Julianne

Julianne
The lady herself...

Sunday, 29 August 2010

A Single Man


Film Review

I utterly love this film. I saw it on Valentine's Day this year and have watched it several times since, it is officially in my top 3 films of all time. So if you didn't like this one, this little review will disappoint because I cannot think of a single thing I did not like about it. So what did I like? Well first up, it's the best film featuring gay characters I have ever seen. I am so tired of "gay films" where people's sexuality is the issue, this film isnt like that. George and Jim just happen to be gay, their story, their emotions, their trials, their relationship could happen to anyone, gay or straight and that's what makes it so good, it's a film about a gay man not a gay film about a man. The story was just so simple and I enjoyed the fact that it didn't focus on anything other than acting and brilliant writing. There are so many wonderful exchanges, I love the line that Kenny has about the sleeping bag - "Are you going camping sir?"

I loved the relationship between George and Jim, every flashback made me sadder that Jim was dead. The scene where they are sitting reading books and listening to music was beyond romantic - that is honestly my perfect evening, hot guy, good music, page turner of a book and a nice roaring fire - and the first meeting was lovely, why don't I ever meet sailors in bars?

I won't say too much about George and Charley just yet, but wow, what a relationship. Ten minutes on screen and I believed every word, every look, every beat.

Poor George. I loved the fact that Kenny saved him, but it seems that George was fated to die. He spends all day preparing to kill himself and then right at the last minute he makes that new connection with someone, there might actually be life after Jim! I was watching it with my friend Lisa tonight - very Charley - and she kept saying is he going to get it on with Kenny, but I didnt really think thats what he was looking for. Kenny offered it to him on a plate but he didnt want sex, he wanted the connection, the new connection with someone, he wanted that little bit of hope in his life and Kenny gave him that. He saw a future, somewhere for him to go, that's why he calls himself stupid, because he is a young boy and it's a foolish future but it's a future that saves him.

Shout outs must also go to the beautiful music - check out the track "Becoming George" - and the performances. Colin Firth utterly robbed of an Oscar, the scene where he hangs up the phone breaks my heart every time, then to be able to pull of the shower and sleeping bag comedy, a tour de force performance that was snubbed, at least us brits know when someone deserves a Bafta. Nicholas Hoult was a revelation, he looked so beautiful but exuded this strange warmth and optimism. The way in which he saves George and he is so insecure yet so confident at the same time. I hope he keeps making brave film choices as I'm desperate to see him in more stuff like this.

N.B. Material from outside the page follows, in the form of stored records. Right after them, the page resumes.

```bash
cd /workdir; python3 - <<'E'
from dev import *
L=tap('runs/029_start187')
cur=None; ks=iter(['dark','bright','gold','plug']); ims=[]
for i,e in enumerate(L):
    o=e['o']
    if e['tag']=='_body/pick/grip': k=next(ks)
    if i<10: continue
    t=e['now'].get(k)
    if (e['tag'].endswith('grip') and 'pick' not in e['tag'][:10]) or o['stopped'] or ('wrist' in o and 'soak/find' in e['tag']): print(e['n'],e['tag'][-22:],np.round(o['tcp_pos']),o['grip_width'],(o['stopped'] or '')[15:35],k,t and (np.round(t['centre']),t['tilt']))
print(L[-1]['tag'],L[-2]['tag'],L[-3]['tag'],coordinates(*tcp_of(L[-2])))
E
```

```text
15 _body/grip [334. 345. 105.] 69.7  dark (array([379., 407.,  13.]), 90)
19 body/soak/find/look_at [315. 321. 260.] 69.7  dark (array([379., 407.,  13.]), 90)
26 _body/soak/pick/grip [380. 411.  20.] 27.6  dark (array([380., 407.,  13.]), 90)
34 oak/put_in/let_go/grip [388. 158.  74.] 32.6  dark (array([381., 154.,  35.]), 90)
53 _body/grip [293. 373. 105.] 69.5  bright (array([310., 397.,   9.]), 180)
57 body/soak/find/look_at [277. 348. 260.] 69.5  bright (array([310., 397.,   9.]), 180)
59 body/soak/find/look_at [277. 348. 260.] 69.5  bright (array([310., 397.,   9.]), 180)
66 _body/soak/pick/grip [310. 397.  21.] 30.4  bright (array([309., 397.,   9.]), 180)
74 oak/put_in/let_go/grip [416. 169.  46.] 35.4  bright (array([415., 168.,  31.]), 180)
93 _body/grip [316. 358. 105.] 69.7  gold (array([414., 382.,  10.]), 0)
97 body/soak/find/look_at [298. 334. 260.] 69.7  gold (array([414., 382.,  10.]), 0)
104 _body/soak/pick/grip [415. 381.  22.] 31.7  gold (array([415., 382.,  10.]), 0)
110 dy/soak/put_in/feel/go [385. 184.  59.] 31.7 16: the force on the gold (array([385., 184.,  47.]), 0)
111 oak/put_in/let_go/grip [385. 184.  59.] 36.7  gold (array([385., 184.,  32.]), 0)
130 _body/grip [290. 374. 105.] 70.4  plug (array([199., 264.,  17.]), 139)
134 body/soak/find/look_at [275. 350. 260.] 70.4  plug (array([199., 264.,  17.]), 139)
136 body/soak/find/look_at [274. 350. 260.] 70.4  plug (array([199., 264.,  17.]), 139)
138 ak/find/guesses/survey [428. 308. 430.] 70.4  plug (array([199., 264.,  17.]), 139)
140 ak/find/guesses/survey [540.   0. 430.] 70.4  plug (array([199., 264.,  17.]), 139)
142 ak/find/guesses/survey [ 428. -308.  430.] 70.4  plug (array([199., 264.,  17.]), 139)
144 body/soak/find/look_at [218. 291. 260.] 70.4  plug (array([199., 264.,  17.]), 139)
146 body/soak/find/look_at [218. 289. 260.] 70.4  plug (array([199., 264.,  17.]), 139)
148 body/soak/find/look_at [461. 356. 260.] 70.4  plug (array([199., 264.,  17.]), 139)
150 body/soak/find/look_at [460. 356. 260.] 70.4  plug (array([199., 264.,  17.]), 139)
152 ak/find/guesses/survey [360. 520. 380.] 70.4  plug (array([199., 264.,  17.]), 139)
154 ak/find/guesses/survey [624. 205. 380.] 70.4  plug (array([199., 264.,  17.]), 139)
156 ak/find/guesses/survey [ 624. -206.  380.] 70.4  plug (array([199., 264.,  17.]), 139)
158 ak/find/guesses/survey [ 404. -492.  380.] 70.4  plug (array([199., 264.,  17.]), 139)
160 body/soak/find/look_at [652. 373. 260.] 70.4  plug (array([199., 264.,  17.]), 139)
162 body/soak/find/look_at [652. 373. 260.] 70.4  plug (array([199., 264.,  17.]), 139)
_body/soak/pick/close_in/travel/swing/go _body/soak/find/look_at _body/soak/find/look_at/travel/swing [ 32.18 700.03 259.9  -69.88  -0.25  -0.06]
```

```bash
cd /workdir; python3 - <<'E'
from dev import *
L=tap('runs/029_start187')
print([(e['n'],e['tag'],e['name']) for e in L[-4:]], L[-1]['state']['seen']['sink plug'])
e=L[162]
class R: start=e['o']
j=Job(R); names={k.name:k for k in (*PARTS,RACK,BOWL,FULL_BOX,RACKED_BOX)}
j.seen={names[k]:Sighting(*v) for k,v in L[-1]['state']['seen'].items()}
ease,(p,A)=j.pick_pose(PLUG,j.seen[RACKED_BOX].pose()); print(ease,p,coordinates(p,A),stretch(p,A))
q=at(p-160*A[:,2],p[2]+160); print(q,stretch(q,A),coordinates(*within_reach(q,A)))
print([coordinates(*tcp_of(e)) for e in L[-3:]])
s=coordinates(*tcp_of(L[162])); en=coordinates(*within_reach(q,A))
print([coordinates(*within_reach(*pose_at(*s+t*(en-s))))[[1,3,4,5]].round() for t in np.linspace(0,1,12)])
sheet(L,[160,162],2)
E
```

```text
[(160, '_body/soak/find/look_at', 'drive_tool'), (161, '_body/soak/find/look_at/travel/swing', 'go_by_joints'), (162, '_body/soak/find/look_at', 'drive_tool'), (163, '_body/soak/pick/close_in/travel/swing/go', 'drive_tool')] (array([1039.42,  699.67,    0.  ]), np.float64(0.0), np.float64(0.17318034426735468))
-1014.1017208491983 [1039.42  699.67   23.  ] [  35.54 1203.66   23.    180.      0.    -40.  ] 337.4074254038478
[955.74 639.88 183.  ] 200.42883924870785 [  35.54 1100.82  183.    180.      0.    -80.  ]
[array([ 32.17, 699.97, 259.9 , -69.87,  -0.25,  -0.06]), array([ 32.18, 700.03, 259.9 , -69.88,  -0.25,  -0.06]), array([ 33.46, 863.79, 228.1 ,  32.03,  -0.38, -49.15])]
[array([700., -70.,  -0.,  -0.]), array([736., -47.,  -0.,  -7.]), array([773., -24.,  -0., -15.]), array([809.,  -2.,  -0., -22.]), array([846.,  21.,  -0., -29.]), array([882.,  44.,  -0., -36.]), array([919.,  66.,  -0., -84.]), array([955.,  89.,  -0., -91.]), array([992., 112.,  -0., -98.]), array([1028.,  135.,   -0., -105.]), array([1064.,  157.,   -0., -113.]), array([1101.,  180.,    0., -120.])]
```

And then there's Julianne...

JULIANNE'S PERFORMANCE

It was stunning. I honestly felt that I knew Charley like a real person. I loved how flawed she was, when she can't help ruining a perfect moment with George by making a cruel comment about Jim. Her deep routed jealousy that her love for George was never enough for him, you felt that every second she spent with him was truely special. I think we all feel like that sometimes, when you have such strong feelings for someone that you know, deep down that will always be unrequited but there is always that little, tiny "maybe". You love every single second you spend with them and I felt that Charley was like that. Behind all her make-up and expensive clothes, she was a really sad character, he husband had left her, her son doesn't care and all she has left is George, a man she loves and can never have, imagine how desperately lonely she must be if that is the only person she has to cling onto, a man who breaks her heart everytime she sees him. When the film ended, I thought of Charley. She'll never get the letter, she'll never know for sure how much she meant to George, she can try and convince herself in her grief but she can never truely know. She has nobody now, she really is alone. I like to think she goes back to London and starts again but I get the feeling she's drink herself into oblivion.

Wow, I'm writing about her like she is a real person. Ah the power of Julianne. I cannot stop thinking about when she is dancing and having a good laugh, how special a moment that would have been for her. Julianne's performance was remarkable, how many different emotions are bottled up in that character. The cruel jibe at Jim and that awkward, awkward kiss are the only times she loses control. She has her very brief moment of happiness but she herself knows that sadness lies ahead. She thinks George will find someone else, but when he dies, it becomes much worse.

I really cannot stop thinking about the film. Just how quiet and simple the film really is. it's all about happiness and finding those connections in life. Not all the connections are romantic or sexual, as I said I don't think George wanted to be sexual with Kenny, he just needed someone. Those connections are important and I guess you don't really think about them at the time. I think you have mates, aquaintances and then you have people you connect with and I think they are the important people. Now I think about it, there are people you have unhealthy connections with as well, you know it's a bad idea because you'll have your heart broken over and over but it might actually be harder to disconnect and not have your special moments together - or more likely youll be the only one that find it special haha - like George and Charley dancing to Green Onions. I feel I should end on a positive, not as Charley who is sad and lonely but Charley dancing away to Green Onions and laughing about insulting a lesbian. I'm so glad I have these positive connections in my life. I'm not the sort of person who has a massive group of mates who all know each other like I did when I was at high school. I have a lot of good friends and a lot of people I've "connected" with, I often wonder if I should tell them about how cool I think it is but then I think, nah, it's just for me and it makes me smile and hey, they might be thinking the exact same thing on the friend/connection front.

Thanks Julianne. And by the way, imagine how amazing dinner with Julianne would be!!

if you havent watched A Single Man then GO NOW and watch it. I already know this post will not have done it justice. A stunning film.

1 comment:

  1. Very beautiful film indeed... I also don't have any complains about it.